We went on to discuss the rampant nepotism and the poor practices that made the job go so far over budget. The very same issues that came up on Friday at the Muskrat Falls Inquiry: toilet brushes in place of real tools, decisions and productivity delayed by off-site muckety-mucks. It was all very familiar, and maddening.
Scottish Oil Guy asked if I worked with the Norwegian piping system in Bull Arm. And yes, I said, I had. He told me that out on the Grand Banks right now the whole system is leaking as if it were made from weeping tile; people are scrambling for a way to replace it all with PVC. I told him it was no wonder. At Bull Arm we were always in a rush to install the pipe, so supervisors could take photos to send to St. John’s. But we had a laughable lack of tools and materials. The piping system, called Blucher, was put together with crimps, not unlike modern Pex waterlines we have in our homes. The problem? On that entire job site, where we were essentially building a floating seven-story hotel, we had one set of crimpers. ONE. Every morning after our lip-service safety meeting it was a mad dash to try and get the crimpers before another crew did. If you weren’t fast enough you’d spend most of the day standing around, doing nothing. Pleas and complaints were met with a shrug and the attitude of, “The longer this job lasts, the longer we’re all making the best kind of money. So stop complaining.”

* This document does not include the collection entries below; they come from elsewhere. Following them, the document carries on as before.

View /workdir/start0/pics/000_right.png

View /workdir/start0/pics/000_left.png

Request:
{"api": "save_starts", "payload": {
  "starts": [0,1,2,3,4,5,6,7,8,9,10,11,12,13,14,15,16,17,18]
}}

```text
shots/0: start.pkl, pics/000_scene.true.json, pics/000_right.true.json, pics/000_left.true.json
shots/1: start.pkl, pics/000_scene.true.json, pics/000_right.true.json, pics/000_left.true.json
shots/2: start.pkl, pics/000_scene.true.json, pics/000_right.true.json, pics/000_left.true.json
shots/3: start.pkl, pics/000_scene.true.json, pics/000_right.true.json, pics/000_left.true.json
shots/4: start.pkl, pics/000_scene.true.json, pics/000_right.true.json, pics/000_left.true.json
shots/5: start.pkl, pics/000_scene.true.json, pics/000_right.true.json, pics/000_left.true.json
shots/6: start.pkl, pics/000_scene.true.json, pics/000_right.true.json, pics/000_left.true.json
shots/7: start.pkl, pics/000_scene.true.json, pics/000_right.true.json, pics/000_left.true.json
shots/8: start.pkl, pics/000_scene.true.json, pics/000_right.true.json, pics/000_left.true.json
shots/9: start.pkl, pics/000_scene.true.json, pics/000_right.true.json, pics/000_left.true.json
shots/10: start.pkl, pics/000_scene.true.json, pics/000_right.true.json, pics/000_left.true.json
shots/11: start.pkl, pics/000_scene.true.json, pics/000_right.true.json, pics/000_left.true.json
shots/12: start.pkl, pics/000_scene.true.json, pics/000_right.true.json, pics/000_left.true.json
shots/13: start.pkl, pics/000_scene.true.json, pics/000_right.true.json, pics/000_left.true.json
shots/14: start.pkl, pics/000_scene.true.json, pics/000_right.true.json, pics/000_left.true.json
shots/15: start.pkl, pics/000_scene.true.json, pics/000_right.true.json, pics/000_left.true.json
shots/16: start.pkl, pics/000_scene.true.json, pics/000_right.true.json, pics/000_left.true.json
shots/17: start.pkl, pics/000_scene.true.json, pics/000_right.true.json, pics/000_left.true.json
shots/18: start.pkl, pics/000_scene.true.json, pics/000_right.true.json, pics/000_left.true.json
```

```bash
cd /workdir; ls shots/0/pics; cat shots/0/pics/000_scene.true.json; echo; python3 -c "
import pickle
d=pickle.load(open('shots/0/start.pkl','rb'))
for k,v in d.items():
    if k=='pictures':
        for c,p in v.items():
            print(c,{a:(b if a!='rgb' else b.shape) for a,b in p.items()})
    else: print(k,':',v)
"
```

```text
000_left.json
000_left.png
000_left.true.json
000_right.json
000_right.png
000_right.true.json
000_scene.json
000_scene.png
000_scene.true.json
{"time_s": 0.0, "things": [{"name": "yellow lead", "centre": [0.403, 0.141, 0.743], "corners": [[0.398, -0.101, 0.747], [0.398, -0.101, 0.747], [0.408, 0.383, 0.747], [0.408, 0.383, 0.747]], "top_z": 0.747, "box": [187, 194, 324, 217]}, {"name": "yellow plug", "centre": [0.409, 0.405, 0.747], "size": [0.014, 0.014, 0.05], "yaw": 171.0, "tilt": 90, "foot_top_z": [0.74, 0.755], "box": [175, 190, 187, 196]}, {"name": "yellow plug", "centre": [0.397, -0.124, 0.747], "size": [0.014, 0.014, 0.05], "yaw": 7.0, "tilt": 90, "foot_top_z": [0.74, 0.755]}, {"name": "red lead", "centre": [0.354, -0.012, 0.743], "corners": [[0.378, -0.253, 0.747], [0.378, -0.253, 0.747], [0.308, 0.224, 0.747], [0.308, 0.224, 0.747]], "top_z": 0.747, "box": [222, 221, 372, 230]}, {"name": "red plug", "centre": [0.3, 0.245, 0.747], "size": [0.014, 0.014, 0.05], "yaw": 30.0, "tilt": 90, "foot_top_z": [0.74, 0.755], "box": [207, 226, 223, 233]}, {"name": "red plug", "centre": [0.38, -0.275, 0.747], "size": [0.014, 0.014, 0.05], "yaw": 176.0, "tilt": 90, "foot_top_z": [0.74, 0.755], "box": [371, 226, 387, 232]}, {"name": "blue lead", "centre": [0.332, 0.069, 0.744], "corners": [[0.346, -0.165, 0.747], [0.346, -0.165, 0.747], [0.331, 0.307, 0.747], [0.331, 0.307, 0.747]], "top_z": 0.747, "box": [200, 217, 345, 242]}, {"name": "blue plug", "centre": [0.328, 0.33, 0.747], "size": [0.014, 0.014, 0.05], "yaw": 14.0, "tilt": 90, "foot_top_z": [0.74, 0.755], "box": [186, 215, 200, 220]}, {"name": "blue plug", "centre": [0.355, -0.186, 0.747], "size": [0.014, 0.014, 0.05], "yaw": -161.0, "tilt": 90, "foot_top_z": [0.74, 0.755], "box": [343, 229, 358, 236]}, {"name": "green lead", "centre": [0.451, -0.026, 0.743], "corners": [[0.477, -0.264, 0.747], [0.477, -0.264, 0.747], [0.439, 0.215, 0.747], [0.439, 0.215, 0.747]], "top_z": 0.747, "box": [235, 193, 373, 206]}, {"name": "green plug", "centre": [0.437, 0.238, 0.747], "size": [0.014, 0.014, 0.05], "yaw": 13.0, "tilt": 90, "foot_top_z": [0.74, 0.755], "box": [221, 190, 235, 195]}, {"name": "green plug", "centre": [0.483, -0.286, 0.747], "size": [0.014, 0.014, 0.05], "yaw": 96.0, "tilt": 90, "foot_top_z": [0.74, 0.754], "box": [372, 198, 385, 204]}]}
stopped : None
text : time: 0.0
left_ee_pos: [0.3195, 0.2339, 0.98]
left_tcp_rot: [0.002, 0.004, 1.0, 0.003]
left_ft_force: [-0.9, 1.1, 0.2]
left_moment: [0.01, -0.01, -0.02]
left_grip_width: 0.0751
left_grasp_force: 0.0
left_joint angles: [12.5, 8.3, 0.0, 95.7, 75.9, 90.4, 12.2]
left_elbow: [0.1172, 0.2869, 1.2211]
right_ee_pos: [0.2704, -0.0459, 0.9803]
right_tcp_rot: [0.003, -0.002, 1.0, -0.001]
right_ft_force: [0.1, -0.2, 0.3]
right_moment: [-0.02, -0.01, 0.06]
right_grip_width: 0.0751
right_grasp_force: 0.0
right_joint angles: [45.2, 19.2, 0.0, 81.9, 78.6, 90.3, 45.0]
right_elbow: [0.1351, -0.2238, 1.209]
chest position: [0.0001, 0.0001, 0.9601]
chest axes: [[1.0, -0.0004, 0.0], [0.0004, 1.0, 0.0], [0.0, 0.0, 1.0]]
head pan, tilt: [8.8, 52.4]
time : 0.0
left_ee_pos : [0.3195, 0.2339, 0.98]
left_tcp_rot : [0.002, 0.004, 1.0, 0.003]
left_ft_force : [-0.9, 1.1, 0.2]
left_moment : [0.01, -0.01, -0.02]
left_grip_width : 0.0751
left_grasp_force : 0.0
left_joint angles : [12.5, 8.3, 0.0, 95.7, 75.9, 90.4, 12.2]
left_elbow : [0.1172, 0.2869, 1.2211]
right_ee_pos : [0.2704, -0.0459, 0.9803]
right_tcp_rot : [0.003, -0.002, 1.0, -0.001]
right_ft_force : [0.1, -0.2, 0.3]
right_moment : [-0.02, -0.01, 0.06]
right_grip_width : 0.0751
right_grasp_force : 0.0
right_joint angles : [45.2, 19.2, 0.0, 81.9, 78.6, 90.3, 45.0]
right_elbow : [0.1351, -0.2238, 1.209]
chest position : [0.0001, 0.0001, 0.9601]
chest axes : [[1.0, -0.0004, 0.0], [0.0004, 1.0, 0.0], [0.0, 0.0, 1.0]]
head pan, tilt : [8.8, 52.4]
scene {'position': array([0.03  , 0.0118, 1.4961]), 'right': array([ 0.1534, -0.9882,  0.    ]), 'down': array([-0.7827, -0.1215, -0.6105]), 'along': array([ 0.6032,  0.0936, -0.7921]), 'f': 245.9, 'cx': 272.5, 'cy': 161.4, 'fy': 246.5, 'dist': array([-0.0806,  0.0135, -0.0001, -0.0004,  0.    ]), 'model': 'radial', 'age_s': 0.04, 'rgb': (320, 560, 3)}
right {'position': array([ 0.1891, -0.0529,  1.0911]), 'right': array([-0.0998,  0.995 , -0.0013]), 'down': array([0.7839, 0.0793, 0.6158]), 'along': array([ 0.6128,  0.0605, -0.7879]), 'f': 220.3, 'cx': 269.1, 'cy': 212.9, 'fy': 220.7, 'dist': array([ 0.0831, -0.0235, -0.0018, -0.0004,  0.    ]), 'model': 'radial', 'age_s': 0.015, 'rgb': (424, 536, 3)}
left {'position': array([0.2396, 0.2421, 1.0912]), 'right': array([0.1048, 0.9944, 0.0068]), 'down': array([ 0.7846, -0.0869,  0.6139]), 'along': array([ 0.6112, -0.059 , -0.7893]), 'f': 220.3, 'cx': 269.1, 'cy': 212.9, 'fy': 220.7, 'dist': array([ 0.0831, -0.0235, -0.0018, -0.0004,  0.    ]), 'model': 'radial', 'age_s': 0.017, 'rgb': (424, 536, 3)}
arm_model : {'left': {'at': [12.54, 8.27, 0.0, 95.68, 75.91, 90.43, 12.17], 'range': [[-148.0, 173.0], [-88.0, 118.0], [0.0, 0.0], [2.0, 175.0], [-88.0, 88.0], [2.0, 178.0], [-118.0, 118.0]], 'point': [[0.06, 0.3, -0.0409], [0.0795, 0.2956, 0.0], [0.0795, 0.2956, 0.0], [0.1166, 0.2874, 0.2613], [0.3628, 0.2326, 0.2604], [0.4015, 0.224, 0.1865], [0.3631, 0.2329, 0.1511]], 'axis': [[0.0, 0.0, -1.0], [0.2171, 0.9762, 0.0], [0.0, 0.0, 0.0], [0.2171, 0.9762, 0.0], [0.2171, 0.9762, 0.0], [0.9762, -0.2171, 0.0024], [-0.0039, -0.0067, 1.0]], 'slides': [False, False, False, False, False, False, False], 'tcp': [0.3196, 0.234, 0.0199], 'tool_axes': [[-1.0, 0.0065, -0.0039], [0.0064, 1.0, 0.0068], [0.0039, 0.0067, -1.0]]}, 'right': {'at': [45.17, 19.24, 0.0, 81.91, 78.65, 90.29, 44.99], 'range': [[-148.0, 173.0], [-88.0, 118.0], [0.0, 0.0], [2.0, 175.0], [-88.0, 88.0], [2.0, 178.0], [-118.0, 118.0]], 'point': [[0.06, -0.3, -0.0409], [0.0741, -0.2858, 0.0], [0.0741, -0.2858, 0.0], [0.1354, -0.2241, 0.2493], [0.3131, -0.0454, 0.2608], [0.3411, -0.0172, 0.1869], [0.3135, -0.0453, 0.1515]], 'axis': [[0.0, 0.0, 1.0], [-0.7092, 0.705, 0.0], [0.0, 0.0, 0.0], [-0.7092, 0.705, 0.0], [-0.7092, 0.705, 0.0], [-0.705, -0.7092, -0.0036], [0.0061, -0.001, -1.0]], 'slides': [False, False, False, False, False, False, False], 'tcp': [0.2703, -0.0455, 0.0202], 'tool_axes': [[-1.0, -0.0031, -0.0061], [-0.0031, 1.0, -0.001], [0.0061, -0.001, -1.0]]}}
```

“Just get the pipe up in the air,” we were told, “crimped or not. Cut it, hang it, get it up in the ceiling. Don’t worry about crimping it.” So of course it’s leaking now. You can’t take accurate measurements when the whole system moves because nothing’s been crimped.
Didn’t matter. What mattered was showing someone in St. John’s the “progress” we were making. The same stuff happened at every major work site I’d been on: lack of tools, wasted material, and redundant efforts.
My Scottish friend said when he bought the house on Springdale Street the whole province was “full of optimism.” I literally LOL’d.
At the inquiry they talked about nepotism and the advancement of under-qualified workers being a source of budget overruns. It’s pervasive. We see it in government all the time—hello, Carla Foote! Out at Bull Arm, the General Foreman for all the piping trades was a welder. A welder running a job installing piping systems. Under him, as foremen? His brother (also a welder), and two more fellas from his small hometown.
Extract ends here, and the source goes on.